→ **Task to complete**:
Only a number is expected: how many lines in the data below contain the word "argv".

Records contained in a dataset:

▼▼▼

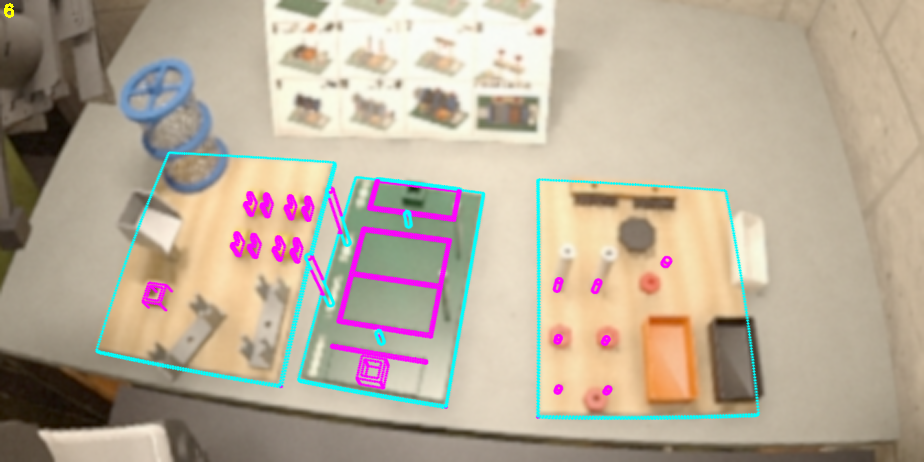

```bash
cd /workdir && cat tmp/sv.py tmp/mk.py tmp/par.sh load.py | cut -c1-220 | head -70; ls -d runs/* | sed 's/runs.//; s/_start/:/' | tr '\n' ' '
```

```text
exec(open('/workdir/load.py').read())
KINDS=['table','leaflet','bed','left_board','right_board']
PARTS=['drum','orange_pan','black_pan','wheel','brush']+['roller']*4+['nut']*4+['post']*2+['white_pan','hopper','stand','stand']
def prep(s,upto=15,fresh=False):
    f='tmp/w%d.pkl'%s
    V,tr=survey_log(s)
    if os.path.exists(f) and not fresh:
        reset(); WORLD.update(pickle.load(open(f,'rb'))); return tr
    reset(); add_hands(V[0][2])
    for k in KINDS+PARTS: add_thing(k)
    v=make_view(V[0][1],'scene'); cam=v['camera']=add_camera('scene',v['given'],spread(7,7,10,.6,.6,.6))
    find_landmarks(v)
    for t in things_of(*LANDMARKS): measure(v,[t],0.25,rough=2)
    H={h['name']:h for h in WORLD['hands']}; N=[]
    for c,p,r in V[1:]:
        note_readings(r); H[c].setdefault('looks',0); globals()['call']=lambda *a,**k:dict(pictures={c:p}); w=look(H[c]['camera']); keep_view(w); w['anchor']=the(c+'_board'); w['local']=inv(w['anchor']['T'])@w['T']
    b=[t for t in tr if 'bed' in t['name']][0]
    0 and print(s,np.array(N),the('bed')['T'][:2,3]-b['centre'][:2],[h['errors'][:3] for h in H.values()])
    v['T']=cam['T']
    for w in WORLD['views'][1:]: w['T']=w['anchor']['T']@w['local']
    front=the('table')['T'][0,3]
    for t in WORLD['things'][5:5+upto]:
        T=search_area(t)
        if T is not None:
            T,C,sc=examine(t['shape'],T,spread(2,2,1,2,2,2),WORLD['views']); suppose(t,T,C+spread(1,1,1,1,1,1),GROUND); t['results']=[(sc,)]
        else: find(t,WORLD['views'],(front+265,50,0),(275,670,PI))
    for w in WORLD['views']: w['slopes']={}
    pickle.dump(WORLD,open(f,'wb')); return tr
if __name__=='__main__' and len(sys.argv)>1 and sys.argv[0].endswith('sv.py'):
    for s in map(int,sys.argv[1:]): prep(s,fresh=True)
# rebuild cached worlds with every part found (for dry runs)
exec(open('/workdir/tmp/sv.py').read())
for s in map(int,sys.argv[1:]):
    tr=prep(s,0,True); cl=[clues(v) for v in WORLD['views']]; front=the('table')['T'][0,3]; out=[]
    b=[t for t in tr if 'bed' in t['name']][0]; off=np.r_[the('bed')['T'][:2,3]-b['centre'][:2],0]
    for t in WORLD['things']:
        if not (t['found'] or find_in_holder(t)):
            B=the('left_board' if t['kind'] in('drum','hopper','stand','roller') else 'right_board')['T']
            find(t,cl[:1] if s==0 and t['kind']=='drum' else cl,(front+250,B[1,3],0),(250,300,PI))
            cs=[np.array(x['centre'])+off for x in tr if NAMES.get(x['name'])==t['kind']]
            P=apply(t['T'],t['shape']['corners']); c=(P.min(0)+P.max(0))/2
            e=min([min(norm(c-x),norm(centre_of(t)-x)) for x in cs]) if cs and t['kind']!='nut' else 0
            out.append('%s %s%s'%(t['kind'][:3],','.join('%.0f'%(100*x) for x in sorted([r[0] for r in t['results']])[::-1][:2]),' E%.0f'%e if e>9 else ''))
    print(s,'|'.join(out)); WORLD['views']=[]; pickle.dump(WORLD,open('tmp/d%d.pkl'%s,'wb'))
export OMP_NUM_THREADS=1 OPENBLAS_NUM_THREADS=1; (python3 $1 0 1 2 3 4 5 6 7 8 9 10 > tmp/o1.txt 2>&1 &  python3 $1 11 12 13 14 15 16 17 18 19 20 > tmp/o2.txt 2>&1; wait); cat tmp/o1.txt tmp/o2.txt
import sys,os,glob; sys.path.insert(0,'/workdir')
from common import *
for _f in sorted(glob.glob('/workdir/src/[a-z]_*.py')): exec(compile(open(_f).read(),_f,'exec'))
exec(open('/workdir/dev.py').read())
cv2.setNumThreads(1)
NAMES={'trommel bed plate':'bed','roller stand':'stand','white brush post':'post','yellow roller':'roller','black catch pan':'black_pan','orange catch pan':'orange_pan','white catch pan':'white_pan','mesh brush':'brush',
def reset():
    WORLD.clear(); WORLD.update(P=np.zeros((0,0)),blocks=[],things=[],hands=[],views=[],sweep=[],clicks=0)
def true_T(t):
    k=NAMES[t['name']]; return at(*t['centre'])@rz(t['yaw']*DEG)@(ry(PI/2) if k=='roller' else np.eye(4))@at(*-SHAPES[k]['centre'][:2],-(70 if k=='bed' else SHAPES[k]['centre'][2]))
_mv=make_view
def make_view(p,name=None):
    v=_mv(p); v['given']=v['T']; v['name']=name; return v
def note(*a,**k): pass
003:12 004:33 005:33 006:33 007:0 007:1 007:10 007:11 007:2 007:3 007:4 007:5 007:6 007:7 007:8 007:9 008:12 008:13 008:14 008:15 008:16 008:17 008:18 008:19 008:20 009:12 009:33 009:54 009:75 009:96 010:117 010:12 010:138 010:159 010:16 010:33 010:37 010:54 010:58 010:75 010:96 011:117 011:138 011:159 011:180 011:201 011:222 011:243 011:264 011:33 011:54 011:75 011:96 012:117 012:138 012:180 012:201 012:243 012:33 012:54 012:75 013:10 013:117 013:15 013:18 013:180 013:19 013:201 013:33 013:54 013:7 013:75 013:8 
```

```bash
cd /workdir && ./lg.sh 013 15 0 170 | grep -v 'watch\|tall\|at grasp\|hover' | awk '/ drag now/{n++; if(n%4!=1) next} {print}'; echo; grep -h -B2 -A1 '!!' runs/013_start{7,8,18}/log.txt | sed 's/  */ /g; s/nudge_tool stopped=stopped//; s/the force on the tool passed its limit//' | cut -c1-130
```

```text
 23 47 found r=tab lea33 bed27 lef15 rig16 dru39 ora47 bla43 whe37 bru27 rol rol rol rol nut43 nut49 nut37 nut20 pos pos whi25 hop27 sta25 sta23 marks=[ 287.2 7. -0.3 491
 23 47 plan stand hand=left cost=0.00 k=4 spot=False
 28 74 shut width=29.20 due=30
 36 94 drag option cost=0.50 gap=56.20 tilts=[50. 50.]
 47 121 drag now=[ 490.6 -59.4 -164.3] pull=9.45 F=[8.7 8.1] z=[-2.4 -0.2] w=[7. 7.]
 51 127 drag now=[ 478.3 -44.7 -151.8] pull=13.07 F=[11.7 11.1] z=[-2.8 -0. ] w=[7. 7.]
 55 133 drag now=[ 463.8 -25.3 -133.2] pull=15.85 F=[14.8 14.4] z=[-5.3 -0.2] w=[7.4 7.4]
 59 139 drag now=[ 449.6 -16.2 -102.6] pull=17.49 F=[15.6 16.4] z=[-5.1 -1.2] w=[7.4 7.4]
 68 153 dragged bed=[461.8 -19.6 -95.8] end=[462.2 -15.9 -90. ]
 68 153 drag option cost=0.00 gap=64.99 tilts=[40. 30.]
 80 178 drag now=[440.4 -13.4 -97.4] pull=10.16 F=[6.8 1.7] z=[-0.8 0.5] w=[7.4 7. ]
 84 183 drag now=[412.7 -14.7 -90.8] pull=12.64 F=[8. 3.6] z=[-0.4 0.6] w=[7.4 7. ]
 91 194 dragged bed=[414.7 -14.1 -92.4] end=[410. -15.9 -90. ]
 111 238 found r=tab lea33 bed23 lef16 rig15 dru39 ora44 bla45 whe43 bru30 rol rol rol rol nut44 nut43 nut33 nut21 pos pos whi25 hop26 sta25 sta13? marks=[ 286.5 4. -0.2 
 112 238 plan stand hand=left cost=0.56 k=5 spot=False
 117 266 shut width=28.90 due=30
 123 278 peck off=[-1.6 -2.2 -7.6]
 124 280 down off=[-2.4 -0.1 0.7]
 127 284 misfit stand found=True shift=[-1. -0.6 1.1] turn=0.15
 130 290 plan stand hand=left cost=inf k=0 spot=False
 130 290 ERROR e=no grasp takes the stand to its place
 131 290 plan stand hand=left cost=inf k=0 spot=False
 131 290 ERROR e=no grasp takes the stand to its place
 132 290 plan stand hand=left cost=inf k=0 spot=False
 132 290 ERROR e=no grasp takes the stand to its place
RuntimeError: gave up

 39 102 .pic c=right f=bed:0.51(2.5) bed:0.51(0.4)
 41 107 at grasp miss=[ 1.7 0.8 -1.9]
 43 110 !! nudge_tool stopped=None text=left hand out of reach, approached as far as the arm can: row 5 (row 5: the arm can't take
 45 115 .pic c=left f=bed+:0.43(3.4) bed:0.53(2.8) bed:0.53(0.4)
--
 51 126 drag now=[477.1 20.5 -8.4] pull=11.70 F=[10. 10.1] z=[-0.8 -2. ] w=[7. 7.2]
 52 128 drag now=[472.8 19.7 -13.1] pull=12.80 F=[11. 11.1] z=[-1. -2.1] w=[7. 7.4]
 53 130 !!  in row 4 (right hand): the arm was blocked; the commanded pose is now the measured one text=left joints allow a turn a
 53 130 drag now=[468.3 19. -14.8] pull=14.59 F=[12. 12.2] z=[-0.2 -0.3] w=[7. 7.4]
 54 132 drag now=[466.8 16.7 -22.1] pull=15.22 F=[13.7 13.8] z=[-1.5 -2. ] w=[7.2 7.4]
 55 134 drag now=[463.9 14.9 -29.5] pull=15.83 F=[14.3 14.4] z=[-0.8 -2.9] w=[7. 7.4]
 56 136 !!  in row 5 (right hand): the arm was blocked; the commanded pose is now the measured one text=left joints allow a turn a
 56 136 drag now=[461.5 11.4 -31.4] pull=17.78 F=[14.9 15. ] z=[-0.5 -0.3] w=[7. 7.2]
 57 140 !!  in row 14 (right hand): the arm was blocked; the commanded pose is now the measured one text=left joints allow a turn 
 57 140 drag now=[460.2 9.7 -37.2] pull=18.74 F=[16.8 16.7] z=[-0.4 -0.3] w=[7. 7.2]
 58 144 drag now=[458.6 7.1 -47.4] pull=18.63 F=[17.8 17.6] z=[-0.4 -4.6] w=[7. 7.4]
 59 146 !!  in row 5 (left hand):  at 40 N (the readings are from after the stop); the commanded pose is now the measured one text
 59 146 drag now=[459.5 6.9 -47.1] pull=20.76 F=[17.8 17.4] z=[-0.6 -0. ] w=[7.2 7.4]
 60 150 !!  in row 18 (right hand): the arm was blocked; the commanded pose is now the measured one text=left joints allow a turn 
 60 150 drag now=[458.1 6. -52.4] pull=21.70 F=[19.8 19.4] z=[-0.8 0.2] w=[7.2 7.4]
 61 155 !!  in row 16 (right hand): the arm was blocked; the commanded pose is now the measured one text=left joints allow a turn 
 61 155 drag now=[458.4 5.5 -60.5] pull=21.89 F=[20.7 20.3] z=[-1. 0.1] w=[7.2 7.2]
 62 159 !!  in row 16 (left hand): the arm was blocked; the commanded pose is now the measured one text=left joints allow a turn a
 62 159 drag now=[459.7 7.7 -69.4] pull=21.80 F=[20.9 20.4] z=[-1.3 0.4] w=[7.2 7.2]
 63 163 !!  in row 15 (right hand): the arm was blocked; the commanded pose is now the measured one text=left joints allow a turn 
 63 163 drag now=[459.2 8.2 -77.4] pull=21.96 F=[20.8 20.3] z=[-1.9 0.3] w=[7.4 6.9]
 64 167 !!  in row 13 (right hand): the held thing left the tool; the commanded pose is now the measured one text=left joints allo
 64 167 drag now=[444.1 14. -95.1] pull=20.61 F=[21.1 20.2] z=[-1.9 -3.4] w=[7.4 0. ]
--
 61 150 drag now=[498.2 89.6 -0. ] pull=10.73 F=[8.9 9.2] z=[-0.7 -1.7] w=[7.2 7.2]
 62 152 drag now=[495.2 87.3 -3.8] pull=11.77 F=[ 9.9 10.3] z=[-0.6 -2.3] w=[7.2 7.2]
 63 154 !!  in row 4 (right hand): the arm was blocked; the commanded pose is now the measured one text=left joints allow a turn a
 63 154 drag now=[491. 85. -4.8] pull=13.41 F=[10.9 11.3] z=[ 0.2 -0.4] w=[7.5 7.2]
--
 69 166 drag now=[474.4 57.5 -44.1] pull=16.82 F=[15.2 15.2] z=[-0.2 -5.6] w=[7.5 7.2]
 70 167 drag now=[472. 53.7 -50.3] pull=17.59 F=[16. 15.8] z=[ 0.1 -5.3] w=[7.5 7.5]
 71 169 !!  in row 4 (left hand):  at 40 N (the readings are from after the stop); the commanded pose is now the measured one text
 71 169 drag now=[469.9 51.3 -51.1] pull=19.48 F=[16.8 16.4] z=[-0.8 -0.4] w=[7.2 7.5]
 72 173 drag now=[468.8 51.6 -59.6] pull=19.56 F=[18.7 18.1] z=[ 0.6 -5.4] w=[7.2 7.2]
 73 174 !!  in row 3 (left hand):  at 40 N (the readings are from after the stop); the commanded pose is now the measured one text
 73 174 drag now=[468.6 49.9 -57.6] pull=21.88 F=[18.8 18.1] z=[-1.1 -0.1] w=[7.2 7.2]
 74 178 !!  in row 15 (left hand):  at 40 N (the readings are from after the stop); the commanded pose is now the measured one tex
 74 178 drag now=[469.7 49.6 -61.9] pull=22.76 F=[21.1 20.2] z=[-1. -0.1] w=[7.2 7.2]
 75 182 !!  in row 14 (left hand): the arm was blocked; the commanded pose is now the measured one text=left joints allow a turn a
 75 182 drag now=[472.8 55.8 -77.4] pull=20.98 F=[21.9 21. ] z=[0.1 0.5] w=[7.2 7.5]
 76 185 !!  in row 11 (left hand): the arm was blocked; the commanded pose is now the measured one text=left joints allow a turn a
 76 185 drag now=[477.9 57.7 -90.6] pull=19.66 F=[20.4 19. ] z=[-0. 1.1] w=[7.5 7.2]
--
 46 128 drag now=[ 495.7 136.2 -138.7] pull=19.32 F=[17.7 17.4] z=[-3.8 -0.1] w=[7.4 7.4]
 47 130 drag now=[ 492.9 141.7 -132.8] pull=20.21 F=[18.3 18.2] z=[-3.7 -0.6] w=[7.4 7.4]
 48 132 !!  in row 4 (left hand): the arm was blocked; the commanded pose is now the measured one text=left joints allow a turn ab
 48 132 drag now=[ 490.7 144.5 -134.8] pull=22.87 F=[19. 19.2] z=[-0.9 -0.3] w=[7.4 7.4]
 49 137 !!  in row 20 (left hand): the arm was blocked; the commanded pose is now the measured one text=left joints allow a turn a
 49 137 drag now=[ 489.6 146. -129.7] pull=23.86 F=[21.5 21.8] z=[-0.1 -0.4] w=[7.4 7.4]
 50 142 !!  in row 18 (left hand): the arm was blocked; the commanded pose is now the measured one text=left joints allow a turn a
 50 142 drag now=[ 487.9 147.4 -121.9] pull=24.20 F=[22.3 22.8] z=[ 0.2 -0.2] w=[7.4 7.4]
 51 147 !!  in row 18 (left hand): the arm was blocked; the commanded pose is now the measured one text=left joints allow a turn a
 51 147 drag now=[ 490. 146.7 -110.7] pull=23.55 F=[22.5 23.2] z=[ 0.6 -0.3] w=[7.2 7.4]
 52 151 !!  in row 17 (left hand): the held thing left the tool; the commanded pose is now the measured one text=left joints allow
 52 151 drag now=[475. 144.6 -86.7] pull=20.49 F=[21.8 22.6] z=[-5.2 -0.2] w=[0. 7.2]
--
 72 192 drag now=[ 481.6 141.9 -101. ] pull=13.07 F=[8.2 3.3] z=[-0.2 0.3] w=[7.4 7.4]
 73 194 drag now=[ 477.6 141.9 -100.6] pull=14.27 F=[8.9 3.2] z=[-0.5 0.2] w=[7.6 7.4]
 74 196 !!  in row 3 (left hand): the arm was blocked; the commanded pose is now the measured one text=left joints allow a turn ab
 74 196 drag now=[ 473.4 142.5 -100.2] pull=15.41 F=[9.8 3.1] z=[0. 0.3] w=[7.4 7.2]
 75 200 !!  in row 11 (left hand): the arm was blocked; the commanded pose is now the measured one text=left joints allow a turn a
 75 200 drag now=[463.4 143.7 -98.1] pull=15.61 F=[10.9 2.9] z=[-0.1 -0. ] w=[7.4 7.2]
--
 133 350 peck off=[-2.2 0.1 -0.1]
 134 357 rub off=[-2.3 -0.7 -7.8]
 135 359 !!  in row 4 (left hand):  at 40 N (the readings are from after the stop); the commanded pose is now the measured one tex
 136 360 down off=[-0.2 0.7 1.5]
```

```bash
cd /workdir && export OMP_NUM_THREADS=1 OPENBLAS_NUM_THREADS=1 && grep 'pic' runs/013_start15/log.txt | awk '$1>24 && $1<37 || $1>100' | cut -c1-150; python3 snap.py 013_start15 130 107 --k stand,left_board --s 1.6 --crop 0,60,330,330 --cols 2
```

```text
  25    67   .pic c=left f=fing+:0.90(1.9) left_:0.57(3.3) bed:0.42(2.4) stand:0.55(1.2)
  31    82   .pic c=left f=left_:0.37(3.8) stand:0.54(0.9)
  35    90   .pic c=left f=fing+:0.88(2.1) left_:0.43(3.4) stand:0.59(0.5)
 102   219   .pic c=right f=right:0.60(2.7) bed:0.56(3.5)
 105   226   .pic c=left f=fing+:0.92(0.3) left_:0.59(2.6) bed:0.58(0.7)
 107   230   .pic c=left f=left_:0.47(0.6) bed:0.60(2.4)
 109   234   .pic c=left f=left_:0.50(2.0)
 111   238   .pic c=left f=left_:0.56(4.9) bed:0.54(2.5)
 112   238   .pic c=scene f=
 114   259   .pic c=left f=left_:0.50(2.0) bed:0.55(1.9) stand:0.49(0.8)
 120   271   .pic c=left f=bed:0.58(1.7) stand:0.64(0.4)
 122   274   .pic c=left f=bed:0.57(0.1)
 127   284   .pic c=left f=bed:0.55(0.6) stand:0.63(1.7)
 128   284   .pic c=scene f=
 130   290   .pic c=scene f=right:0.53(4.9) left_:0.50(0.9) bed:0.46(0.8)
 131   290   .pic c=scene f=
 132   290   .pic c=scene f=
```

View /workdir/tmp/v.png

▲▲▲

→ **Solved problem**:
3